Jeff Bauknight’s interest in politics and government began at an early age.
“I kind of got bit by the political bug in high school,” he said. Bauknight, who has represented District 3 on Victoria’s City Council since 2013, is one of three candidates who have filed to run for mayor in the July 3 special election. He will be joined on the ballot by David Crook and Emett Alvarez.
Bauknight said directing parking for an event supporting a U.S. House of Representatives campaign for Mac Sweeney was one of his earliest introductions to politics. While in college, he worked as an intern for U.S. Rep. Greg Laughlin in Washington D.C.
Bauknight’s father, Dr. Bruce Bauknight, said he felt his son’s interest was also influenced by numerous relatives who had served on civic boards and in local government.
“It was not just the politics portion of it,” the elder Bauknight said. “Maintenance of streets, what happens in a disaster, that all was very interesting to him as an engineer.”

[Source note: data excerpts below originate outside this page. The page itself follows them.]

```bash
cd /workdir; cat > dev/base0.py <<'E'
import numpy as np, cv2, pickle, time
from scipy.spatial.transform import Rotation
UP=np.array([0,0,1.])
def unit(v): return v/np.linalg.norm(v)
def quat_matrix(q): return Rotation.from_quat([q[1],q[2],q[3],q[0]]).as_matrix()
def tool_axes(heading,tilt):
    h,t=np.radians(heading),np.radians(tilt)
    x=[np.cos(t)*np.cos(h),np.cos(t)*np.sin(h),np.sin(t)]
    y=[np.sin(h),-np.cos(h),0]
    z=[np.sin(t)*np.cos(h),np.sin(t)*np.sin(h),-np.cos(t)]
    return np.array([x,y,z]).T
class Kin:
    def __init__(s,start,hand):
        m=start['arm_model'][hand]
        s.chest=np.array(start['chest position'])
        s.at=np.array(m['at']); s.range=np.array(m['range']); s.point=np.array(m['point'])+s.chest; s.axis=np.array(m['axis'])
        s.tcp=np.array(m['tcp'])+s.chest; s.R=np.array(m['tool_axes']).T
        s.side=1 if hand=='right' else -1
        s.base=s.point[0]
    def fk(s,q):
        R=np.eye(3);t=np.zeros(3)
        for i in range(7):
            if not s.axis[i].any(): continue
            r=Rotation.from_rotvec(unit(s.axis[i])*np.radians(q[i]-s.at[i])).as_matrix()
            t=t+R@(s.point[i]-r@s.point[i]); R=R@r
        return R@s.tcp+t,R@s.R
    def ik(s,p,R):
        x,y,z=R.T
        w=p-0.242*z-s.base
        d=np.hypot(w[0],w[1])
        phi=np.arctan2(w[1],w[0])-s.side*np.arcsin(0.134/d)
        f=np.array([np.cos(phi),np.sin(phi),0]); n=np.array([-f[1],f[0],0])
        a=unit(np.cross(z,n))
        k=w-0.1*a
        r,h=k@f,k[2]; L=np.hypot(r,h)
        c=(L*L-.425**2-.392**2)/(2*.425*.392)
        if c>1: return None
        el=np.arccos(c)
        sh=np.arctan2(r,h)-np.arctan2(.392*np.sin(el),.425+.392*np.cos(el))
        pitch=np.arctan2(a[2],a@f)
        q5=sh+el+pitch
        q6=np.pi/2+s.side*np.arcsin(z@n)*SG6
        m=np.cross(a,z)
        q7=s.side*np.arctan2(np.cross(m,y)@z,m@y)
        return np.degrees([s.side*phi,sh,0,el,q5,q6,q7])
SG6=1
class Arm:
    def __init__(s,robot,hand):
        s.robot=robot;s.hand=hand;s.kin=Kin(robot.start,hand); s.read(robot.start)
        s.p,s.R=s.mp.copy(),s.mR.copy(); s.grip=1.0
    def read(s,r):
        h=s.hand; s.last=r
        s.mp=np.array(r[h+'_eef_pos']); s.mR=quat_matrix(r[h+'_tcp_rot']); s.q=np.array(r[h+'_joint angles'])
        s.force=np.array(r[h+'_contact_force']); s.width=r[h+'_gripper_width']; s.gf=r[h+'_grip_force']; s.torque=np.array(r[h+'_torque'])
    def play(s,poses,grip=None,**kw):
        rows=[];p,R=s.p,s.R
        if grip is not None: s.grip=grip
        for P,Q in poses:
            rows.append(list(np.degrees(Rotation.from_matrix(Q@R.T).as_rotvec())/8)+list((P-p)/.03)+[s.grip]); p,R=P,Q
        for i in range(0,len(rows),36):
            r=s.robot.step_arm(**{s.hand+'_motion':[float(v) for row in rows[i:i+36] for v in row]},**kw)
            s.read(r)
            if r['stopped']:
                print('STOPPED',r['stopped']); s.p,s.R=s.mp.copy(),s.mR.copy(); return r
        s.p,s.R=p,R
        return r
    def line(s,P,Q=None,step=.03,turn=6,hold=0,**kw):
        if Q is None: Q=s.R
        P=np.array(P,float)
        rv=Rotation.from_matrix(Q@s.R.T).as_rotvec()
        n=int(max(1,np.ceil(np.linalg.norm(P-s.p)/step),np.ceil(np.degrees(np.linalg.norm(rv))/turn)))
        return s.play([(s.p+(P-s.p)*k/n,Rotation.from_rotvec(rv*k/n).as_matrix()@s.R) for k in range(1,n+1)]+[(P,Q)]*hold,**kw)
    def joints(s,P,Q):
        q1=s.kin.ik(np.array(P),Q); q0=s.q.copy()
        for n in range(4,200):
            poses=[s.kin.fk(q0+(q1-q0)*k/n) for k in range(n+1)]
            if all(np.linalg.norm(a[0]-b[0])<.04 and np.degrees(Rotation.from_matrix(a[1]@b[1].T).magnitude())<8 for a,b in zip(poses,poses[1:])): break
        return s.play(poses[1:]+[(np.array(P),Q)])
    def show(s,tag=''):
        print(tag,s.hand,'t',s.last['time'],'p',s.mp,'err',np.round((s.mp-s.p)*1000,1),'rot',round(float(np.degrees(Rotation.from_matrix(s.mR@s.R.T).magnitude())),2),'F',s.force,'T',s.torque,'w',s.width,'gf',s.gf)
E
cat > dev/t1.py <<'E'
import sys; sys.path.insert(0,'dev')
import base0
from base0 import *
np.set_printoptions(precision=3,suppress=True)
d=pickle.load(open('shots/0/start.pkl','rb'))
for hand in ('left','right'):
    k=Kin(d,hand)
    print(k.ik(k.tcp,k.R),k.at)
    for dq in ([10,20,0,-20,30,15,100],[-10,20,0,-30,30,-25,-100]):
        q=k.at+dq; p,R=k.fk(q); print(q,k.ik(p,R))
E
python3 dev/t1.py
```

Bauknight earned both a bachelor and master’s degrees in mechanical engineering from Texas A&M.
After graduating, Bauknight went on to work as a senior construction project manager for Intel Corporation, which took him away from Victoria and eventually Texas. He worked in Oregon, Arizona, New Mexico and eventually overseas in Ireland.
When he left Victoria where he had grown up since the age of 3, Bauknight said he was eager to get away and understand who he was as a person. But in Ireland he said he had an epiphany.
“I’m pretty confident in who I am now,” he remembered thinking. “I can do whatever I want. And I can head back to Victoria and be my own person and not my father’s son in the eyes of other people.”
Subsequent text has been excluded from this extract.